As I noted in yesterday’s post, Bryan Caplan has written the lead essay for this month’s Cato Unbound on The Politics of Family Size. Caplan argues that as there are strong benefits to increasing population, libertarians should support “libertarian policies” to increase population, educate and persuade people to have more children and while they are at it, have more children themselves.
Caplan suggests that people underestimate both the social and private benefits of having children. In the case of the private benefits, Caplan uses twin research (among other things) to build the case that as a parent’s contribution to the child is largely in the form of their genes, children require less work than people think. This is a major focus of his new book Selfish Reasons to Have New Kids, which I am currently reading. I find these arguments convincing, and I will address them in more detail when I review Caplan’s book next week (the review can be found here).
The social benefits referenced by Caplan rest in part on the work by Julian Simon. A larger population has benefits as more people leads to more ideas. Caplan writes:
Economists’ central discovery about economic growth is that new ideas are more important than labor or capital. The main reason we’re richer than we used to be is that we know more than we used to know. We know how one man can grow food for hundreds. We know how to build flying machines. We know how to build iPhones. Best of all: Once one person discovers a new idea, billions can cheaply adopt it.
Caplan also notes that we tend to seek areas of higher population. Despite the problems with congestion and crowds, people choose to live in cities – and in fact, more than half of the world’s population now does so.
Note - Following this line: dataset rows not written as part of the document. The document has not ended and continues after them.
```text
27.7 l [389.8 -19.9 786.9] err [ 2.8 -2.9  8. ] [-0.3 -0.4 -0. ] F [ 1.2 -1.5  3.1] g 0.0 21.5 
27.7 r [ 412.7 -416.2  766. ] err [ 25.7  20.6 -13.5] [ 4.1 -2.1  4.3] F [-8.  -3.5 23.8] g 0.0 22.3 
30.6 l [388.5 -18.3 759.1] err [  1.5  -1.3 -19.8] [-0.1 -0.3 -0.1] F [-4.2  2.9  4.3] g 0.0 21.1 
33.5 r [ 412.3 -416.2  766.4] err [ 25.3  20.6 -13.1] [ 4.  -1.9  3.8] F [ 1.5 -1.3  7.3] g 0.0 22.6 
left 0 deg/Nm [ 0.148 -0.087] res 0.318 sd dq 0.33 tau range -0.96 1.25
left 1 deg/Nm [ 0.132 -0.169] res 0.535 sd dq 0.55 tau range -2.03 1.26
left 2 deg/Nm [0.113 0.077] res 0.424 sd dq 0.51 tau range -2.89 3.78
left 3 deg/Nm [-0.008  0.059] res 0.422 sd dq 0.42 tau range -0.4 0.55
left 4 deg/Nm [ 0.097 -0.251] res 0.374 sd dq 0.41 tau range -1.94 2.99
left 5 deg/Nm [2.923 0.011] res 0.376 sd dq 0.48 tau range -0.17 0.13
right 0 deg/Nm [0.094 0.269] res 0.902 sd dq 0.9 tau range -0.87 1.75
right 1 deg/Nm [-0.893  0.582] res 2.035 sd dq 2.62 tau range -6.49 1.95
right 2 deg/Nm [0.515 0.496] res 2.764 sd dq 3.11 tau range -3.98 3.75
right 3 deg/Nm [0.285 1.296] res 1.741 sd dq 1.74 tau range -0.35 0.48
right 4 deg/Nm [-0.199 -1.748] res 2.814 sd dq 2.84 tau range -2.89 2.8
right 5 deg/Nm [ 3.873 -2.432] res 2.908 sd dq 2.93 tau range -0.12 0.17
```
In the first response to Caplan’s essay, Gregory Clark questions for how long increased population will continue to deliver net benefits. Clark notes that there is a balance between the costs and benefits of population growth:
Population growth always generates gains and losses. More population drives up the cost of limited resources: land, minerals, and fossil energy. But larger populations reduce production costs through scale economies. … There is thus a race between resource costs and scale economies as population grows.
I have some sympathy with Clark’s argument. We have had a 200 year period, in some parts of the world, where the benefits of population have outweighed the costs. As Clark points out, the costs of population are evident in the time after the Black Death in Europe, with the lower population delivering incomes that were not exceeded again until 100 years after the Industrial Revolution. Today, there are many parts of the world where population growth has resulted in problems. Jared Diamond’s discussion of Rwanda in Collapse comes to mind. Some parts of the world are still in an effective Malthusian trap.
Even for the developed world, I am reluctant to extrapolate such a small slice of history too far forward. Eventually, population could catch up with and possibly overtake economic growth, as those who have a heritable inclination to have more children do so. Having stated this, I agree with Caplan’s argument that in the short-term for developed countries such as the United States, if resources are priced appropriately, people would be better off with the increased range of ideas that comes with a larger population.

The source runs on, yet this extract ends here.